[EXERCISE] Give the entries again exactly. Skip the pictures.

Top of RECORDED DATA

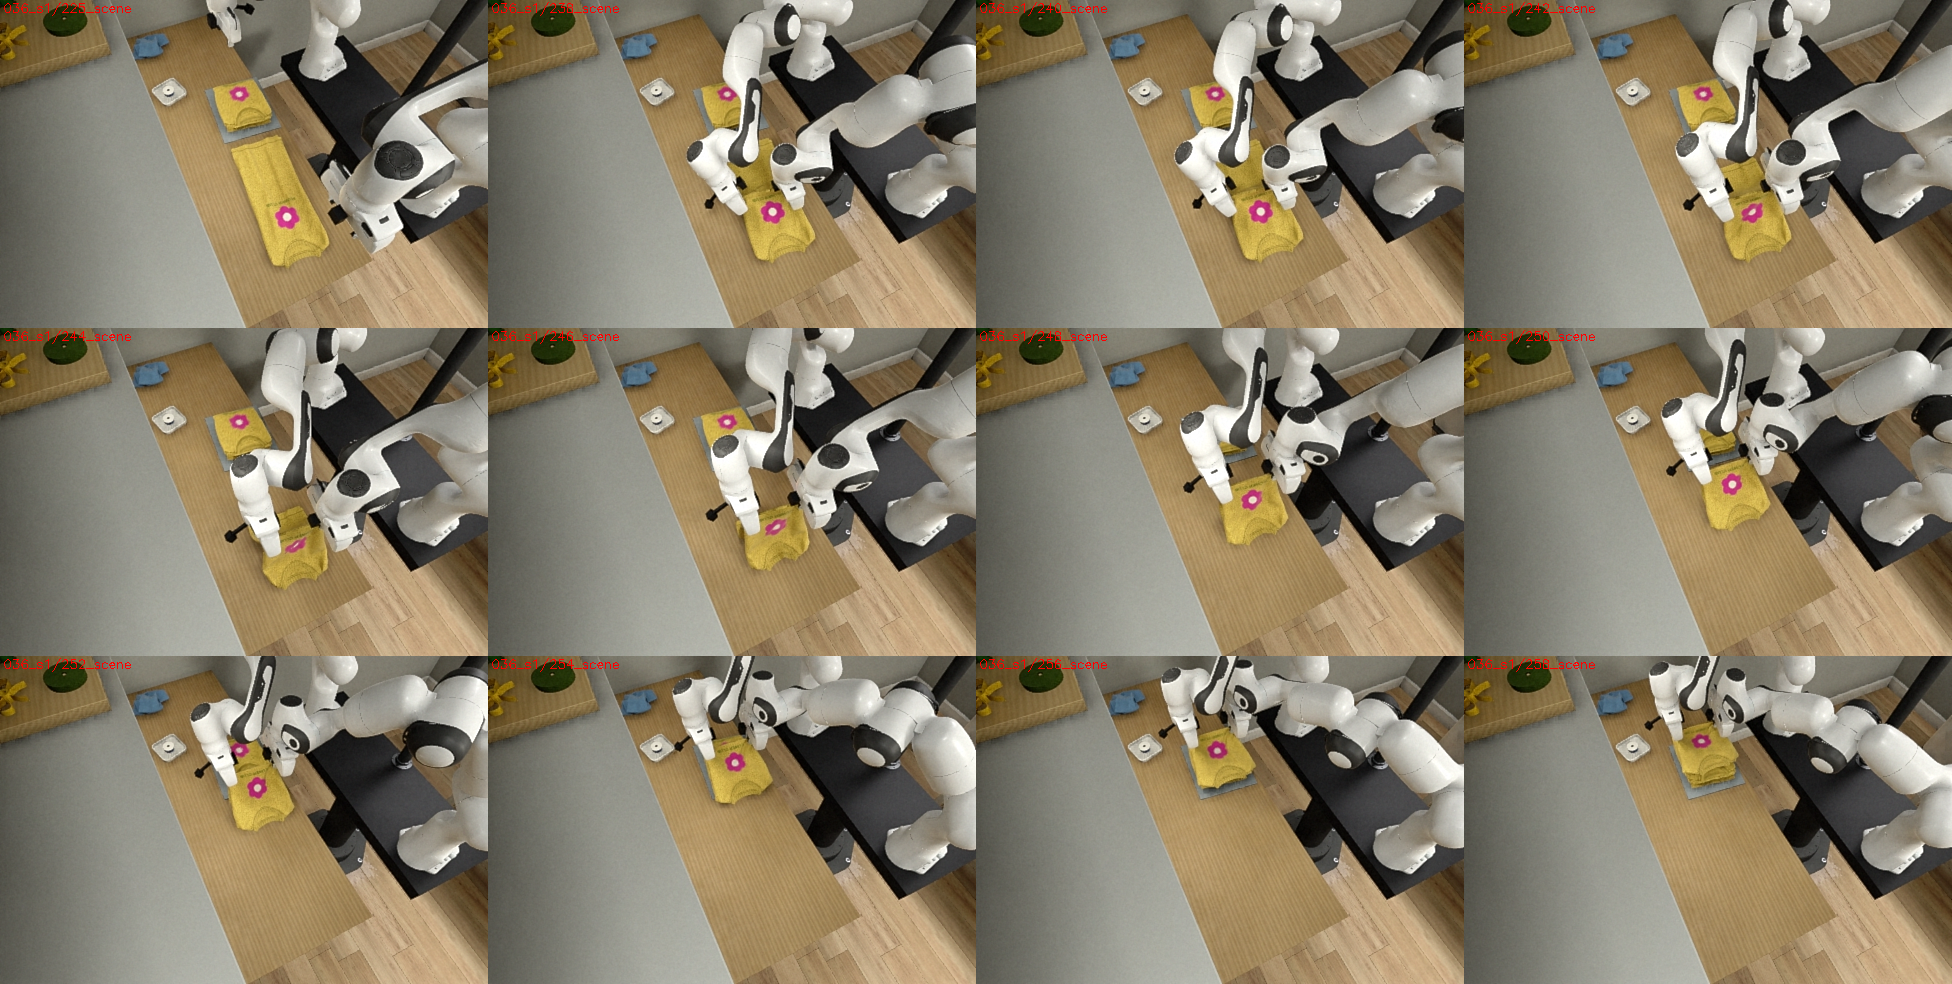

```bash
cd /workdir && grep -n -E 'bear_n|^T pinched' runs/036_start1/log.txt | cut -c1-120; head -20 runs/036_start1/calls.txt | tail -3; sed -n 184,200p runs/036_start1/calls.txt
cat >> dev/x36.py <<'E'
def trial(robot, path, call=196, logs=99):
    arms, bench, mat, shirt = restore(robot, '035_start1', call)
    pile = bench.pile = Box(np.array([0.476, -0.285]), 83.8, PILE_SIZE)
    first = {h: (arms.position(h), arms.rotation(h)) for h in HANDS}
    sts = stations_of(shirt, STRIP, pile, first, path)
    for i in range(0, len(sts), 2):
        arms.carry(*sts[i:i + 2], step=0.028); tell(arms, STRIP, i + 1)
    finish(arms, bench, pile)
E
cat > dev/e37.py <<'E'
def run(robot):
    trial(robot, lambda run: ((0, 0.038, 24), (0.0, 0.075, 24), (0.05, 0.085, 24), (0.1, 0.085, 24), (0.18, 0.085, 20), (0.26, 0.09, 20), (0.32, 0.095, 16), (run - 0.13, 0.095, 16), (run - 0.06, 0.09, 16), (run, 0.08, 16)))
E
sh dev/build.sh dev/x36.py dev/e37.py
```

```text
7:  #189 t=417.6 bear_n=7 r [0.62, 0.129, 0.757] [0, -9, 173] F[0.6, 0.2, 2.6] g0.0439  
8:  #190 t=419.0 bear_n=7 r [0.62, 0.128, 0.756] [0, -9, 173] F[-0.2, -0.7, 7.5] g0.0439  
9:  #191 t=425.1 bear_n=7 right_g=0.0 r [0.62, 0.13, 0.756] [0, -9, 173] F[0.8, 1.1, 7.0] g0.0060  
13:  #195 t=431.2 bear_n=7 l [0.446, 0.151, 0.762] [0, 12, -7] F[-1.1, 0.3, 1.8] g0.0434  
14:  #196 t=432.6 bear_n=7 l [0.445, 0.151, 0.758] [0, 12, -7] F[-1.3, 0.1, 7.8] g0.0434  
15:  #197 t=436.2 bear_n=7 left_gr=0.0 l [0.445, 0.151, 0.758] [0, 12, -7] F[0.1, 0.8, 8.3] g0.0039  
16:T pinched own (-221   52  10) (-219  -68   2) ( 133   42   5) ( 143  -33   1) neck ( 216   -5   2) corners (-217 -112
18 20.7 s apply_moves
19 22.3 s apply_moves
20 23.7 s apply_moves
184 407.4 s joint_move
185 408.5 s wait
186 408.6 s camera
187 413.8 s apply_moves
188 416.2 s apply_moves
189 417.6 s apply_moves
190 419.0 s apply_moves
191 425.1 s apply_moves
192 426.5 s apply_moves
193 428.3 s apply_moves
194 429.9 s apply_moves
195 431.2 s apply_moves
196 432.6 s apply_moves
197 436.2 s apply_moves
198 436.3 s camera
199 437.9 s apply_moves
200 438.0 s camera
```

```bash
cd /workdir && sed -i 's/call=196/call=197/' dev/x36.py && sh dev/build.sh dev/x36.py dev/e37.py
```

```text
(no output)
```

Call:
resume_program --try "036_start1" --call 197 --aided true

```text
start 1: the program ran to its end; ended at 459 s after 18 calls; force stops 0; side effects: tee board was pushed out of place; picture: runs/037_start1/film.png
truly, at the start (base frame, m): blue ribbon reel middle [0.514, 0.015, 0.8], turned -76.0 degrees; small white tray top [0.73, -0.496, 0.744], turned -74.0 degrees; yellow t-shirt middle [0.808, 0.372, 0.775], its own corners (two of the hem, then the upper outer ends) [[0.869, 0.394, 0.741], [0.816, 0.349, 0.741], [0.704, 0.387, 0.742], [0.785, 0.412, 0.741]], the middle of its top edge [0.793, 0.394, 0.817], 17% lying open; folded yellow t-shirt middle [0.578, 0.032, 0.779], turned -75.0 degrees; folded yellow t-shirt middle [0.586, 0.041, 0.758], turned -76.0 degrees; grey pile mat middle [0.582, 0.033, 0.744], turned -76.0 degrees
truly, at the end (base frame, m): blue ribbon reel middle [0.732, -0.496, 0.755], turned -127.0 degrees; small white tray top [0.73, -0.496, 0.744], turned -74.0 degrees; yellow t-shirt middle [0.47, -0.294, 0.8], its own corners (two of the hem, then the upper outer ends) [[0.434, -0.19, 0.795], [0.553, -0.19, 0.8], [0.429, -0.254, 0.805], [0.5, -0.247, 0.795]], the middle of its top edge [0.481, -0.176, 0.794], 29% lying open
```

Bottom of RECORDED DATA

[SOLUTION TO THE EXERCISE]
```bash
cd /workdir && grep -n -E 'bear_n|^T pinched' runs/036_start1/log.txt | cut -c1-120; head -20 runs/036_start1/calls.txt | tail -3; sed -n 184,200p runs/036_start1/calls.txt
cat >> dev/x36.py <<'E'
def trial(robot, path, call=196, logs=99):
    arms, bench, mat, shirt = restore(robot, '035_start1', call)
    pile = bench.pile = Box(np.array([0.476, -0.285]), 83.8, PILE_SIZE)
    first = {h: (arms.position(h), arms.rotation(h)) for h in HANDS}
    sts = stations_of(shirt, STRIP, pile, first, path)
    for i in range(0, len(sts), 2):
        arms.carry(*sts[i:i + 2], step=0.028); tell(arms, STRIP, i + 1)
    finish(arms, bench, pile)
E
cat > dev/e37.py <<'E'
def run(robot):
    trial(robot, lambda run: ((0, 0.038, 24), (0.0, 0.075, 24), (0.05, 0.085, 24), (0.1, 0.085, 24), (0.18, 0.085, 20), (0.26, 0.09, 20), (0.32, 0.095, 16), (run - 0.13, 0.095, 16), (run - 0.06, 0.09, 16), (run, 0.08, 16)))
E
sh dev/build.sh dev/x36.py dev/e37.py
```

```text
7:  #189 t=417.6 bear_n=7 r [0.62, 0.129, 0.757] [0, -9, 173] F[0.6, 0.2, 2.6] g0.0439  
8:  #190 t=419.0 bear_n=7 r [0.62, 0.128, 0.756] [0, -9, 173] F[-0.2, -0.7, 7.5] g0.0439  
9:  #191 t=425.1 bear_n=7 right_g=0.0 r [0.62, 0.13, 0.756] [0, -9, 173] F[0.8, 1.1, 7.0] g0.0060  
13:  #195 t=431.2 bear_n=7 l [0.446, 0.151, 0.762] [0, 12, -7] F[-1.1, 0.3, 1.8] g0.0434  
14:  #196 t=432.6 bear_n=7 l [0.445, 0.151, 0.758] [0, 12, -7] F[-1.3, 0.1, 7.8] g0.0434  
15:  #197 t=436.2 bear_n=7 left_gr=0.0 l [0.445, 0.151, 0.758] [0, 12, -7] F[0.1, 0.8, 8.3] g0.0039  
16:T pinched own (-221   52  10) (-219  -68   2) ( 133   42   5) ( 143  -33   1) neck ( 216   -5   2) corners (-217 -112
18 20.7 s apply_moves
19 22.3 s apply_moves
20 23.7 s apply_moves
184 407.4 s joint_move
185 408.5 s wait
186 408.6 s camera
187 413.8 s apply_moves
188 416.2 s apply_moves
189 417.6 s apply_moves
190 419.0 s apply_moves
191 425.1 s apply_moves
192 426.5 s apply_moves
193 428.3 s apply_moves
194 429.9 s apply_moves
195 431.2 s apply_moves
196 432.6 s apply_moves
197 436.2 s apply_moves
198 436.3 s camera
199 437.9 s apply_moves
200 438.0 s camera
```

```bash
cd /workdir && sed -i 's/call=196/call=197/' dev/x36.py && sh dev/build.sh dev/x36.py dev/e37.py
```

```text
(no output)
```

Call:
resume_program --try "036_start1" --call 197 --aided true

```text
start 1: the program ran to its end; ended at 459 s after 18 calls; force stops 0; side effects: tee board was pushed out of place; picture: runs/037_start1/film.png
truly, at the start (base frame, m): blue ribbon reel middle [0.514, 0.015, 0.8], turned -76.0 degrees; small white tray top [0.73, -0.496, 0.744], turned -74.0 degrees; yellow t-shirt middle [0.808, 0.372, 0.775], its own corners (two of the hem, then the upper outer ends) [[0.869, 0.394, 0.741], [0.816, 0.349, 0.741], [0.704, 0.387, 0.742], [0.785, 0.412, 0.741]], the middle of its top edge [0.793, 0.394, 0.817], 17% lying open; folded yellow t-shirt middle [0.578, 0.032, 0.779], turned -75.0 degrees; folded yellow t-shirt middle [0.586, 0.041, 0.758], turned -76.0 degrees; grey pile mat middle [0.582, 0.033, 0.744], turned -76.0 degrees
truly, at the end (base frame, m): blue ribbon reel middle [0.732, -0.496, 0.755], turned -127.0 degrees; small white tray top [0.73, -0.496, 0.744], turned -74.0 degrees; yellow t-shirt middle [0.47, -0.294, 0.8], its own corners (two of the hem, then the upper outer ends) [[0.434, -0.19, 0.795], [0.553, -0.19, 0.8], [0.429, -0.254, 0.805], [0.5, -0.247, 0.795]], the middle of its top edge [0.481, -0.176, 0.794], 29% lying open
```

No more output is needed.